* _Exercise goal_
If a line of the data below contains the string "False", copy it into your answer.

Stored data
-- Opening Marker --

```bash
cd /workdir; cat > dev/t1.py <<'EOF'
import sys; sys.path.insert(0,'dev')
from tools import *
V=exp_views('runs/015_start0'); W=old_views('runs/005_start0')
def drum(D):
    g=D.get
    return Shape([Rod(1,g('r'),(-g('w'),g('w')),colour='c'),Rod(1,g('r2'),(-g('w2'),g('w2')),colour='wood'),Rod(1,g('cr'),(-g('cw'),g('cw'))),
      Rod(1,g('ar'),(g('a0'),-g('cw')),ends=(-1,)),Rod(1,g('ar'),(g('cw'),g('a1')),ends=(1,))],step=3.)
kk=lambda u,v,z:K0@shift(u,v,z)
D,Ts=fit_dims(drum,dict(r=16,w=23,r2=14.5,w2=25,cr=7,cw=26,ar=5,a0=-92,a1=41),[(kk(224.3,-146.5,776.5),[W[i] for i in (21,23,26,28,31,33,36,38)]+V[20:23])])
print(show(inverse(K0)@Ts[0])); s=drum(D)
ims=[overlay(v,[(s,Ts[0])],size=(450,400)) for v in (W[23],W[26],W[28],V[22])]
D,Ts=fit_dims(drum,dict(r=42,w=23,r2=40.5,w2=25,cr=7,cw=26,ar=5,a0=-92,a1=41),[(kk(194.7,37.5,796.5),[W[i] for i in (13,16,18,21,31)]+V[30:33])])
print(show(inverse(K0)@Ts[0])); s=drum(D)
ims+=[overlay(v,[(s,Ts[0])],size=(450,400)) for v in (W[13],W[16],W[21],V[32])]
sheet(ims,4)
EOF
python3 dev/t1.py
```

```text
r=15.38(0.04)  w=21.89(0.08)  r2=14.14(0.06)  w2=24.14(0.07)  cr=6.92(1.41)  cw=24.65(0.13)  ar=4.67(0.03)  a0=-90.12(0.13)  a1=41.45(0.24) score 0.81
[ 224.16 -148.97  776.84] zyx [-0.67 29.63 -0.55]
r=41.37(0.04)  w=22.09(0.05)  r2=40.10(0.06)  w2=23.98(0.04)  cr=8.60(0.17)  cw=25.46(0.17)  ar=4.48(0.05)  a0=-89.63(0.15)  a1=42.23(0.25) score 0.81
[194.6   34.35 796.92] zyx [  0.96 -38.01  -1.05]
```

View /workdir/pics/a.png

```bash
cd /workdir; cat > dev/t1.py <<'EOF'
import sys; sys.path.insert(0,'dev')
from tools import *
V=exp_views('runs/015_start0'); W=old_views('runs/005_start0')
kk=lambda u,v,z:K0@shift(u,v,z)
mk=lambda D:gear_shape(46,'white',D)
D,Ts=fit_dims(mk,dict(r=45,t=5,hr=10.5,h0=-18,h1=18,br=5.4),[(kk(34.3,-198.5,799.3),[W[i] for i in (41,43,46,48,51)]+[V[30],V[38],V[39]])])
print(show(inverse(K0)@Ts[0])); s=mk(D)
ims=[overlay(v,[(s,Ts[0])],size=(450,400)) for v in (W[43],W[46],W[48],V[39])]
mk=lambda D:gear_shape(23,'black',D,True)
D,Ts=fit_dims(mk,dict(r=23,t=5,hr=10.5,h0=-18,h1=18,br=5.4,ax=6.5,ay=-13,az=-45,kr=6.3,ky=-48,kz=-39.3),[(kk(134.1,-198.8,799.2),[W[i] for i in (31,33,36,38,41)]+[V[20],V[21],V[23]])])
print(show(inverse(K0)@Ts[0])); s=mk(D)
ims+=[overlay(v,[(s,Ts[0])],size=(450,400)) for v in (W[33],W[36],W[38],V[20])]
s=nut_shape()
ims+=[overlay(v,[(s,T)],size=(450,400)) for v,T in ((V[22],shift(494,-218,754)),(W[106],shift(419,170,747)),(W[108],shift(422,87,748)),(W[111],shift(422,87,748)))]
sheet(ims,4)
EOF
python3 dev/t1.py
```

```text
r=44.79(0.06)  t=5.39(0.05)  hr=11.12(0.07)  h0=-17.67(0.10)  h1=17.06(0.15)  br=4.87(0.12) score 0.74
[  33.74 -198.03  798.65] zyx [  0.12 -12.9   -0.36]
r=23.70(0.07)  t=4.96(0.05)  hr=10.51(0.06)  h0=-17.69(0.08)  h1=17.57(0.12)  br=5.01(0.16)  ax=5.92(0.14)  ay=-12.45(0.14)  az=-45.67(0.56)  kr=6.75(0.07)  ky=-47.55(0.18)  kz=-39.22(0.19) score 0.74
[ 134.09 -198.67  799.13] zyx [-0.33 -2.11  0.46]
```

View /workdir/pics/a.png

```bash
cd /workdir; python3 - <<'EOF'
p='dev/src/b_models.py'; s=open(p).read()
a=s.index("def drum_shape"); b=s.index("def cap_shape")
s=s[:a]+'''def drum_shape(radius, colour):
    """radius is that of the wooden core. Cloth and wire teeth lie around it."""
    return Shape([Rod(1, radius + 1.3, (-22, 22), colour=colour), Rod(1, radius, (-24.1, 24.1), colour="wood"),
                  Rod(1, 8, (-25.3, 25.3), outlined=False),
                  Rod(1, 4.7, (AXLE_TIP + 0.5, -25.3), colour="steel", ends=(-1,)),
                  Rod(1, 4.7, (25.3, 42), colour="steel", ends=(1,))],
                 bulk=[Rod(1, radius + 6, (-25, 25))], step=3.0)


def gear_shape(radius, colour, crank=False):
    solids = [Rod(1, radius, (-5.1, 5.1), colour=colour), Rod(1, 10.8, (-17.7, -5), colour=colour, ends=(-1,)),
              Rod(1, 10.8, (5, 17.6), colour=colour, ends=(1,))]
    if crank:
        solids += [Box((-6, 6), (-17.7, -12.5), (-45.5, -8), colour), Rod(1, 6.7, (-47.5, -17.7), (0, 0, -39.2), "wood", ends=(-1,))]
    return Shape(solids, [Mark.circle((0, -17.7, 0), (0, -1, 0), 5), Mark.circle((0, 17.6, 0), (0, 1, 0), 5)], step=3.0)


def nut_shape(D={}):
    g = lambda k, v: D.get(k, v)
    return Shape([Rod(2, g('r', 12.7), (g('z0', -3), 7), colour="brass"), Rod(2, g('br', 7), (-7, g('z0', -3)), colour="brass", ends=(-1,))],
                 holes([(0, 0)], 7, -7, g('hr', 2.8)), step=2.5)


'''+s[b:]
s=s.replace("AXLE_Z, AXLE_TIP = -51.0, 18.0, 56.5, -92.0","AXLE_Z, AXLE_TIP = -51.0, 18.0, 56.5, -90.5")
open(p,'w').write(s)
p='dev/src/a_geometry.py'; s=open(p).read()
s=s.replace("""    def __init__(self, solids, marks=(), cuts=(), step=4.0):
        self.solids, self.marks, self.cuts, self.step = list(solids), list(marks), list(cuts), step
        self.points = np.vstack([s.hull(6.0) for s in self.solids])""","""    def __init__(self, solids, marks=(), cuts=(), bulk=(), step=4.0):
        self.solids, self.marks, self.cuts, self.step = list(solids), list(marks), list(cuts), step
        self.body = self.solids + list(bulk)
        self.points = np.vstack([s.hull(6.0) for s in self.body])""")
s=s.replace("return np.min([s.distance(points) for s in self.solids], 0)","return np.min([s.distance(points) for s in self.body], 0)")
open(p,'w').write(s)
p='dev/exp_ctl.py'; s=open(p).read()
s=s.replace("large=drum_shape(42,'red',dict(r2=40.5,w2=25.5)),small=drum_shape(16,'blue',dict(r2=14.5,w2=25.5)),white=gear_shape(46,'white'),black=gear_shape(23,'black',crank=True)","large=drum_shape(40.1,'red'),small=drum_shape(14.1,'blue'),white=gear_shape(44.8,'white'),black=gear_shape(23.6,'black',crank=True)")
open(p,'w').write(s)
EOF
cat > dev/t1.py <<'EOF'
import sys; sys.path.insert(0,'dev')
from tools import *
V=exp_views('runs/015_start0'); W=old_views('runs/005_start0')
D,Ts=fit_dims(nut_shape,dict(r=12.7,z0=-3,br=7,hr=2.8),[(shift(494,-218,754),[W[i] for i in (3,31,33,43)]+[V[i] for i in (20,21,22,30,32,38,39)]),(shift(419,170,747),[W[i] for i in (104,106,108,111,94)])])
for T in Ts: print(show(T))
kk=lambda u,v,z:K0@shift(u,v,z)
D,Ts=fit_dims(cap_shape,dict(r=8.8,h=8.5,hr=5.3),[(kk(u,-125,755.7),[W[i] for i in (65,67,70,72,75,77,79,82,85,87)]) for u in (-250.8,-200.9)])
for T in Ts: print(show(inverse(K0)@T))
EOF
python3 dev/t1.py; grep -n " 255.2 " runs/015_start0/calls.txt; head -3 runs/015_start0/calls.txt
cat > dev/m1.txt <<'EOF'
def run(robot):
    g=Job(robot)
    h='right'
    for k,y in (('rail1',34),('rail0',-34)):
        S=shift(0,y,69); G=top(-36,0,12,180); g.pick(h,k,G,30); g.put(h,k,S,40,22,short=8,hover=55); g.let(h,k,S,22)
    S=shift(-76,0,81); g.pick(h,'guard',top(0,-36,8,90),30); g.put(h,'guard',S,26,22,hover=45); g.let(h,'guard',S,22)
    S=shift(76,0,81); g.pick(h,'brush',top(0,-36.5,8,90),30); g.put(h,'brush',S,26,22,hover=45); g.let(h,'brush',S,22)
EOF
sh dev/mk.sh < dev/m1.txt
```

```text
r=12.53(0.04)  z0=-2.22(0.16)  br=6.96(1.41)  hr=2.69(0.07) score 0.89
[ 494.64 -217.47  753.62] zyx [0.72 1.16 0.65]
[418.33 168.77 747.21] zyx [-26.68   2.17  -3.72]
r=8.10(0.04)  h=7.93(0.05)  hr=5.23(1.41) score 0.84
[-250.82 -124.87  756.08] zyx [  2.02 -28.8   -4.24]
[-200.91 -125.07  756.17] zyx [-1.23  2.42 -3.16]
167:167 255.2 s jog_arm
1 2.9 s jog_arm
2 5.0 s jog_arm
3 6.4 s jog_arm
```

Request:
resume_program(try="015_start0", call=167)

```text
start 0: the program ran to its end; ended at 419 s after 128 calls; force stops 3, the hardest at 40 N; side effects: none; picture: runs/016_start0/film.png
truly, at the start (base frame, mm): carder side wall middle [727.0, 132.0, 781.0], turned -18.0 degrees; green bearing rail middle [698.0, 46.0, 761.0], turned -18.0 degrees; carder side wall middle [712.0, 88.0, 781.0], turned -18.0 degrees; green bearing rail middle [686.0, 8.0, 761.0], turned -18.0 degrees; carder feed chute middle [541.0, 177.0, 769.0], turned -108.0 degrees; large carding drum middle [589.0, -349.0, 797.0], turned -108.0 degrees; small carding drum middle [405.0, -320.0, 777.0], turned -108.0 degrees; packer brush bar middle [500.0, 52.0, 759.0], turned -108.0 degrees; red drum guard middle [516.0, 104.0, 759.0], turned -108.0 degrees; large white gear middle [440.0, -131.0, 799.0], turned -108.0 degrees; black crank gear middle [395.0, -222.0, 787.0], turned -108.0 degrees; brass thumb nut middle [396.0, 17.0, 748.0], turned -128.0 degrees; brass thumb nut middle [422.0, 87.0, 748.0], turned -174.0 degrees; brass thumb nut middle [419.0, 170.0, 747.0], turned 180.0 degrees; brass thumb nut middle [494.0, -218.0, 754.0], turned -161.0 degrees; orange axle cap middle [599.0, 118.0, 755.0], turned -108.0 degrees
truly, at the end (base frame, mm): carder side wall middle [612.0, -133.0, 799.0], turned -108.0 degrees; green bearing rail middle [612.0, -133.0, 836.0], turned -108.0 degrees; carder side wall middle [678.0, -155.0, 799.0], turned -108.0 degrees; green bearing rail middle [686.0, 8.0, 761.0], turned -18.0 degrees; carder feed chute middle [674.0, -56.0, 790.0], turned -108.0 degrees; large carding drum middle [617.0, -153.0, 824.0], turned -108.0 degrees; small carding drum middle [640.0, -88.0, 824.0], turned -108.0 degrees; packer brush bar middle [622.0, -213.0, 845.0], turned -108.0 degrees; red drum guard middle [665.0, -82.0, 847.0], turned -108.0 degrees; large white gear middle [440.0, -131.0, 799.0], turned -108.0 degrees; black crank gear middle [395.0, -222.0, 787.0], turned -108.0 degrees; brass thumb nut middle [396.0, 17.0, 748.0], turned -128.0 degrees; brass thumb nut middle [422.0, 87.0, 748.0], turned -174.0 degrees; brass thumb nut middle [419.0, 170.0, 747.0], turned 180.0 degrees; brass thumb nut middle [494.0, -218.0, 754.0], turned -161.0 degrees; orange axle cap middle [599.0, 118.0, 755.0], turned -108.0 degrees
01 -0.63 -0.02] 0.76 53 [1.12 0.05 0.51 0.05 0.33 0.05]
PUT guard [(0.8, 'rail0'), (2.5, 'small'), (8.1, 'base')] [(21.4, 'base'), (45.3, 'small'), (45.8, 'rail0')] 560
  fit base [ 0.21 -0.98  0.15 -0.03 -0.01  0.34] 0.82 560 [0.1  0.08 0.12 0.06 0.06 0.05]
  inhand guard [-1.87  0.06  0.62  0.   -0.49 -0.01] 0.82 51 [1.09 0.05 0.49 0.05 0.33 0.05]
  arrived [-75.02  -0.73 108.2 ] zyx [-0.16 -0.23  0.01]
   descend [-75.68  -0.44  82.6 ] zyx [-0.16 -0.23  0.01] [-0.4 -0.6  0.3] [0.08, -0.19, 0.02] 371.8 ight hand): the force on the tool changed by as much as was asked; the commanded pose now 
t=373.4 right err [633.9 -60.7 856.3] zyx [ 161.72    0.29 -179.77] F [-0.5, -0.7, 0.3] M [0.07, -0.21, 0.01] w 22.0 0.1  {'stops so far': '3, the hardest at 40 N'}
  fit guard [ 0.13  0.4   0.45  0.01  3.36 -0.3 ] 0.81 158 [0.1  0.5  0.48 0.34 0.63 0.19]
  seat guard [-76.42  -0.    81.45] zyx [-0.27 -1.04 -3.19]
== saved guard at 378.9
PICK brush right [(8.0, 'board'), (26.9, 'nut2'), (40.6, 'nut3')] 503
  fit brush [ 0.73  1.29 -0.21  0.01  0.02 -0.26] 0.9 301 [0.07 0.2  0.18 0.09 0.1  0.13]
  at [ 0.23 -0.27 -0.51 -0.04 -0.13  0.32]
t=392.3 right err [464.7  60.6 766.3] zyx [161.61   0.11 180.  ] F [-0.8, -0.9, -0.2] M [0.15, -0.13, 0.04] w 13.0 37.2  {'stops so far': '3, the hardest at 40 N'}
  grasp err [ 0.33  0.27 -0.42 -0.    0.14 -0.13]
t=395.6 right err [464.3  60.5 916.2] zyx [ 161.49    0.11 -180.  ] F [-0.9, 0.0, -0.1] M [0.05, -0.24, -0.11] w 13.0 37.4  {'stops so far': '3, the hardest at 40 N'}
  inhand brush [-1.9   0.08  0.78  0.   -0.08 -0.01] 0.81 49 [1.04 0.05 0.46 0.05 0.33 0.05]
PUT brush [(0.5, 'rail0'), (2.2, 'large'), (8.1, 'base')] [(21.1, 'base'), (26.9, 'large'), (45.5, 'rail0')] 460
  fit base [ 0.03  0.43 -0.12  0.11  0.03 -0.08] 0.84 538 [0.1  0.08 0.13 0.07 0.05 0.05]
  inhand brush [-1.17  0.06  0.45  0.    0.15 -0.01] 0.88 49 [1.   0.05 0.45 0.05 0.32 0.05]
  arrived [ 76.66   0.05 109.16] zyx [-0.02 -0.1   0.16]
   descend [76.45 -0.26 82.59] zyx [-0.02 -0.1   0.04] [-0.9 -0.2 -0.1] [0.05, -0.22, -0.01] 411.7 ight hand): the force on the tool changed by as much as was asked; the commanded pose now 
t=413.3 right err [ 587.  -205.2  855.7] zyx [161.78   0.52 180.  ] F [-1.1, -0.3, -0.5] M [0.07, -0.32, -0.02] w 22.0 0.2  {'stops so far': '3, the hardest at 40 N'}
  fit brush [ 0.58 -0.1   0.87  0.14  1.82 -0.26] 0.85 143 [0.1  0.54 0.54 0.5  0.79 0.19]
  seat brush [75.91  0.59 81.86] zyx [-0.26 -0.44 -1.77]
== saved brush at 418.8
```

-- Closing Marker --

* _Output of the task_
                  Rod(1, 8, (-25.3, 25.3), outlined=False),
def gear_shape(radius, colour, crank=False):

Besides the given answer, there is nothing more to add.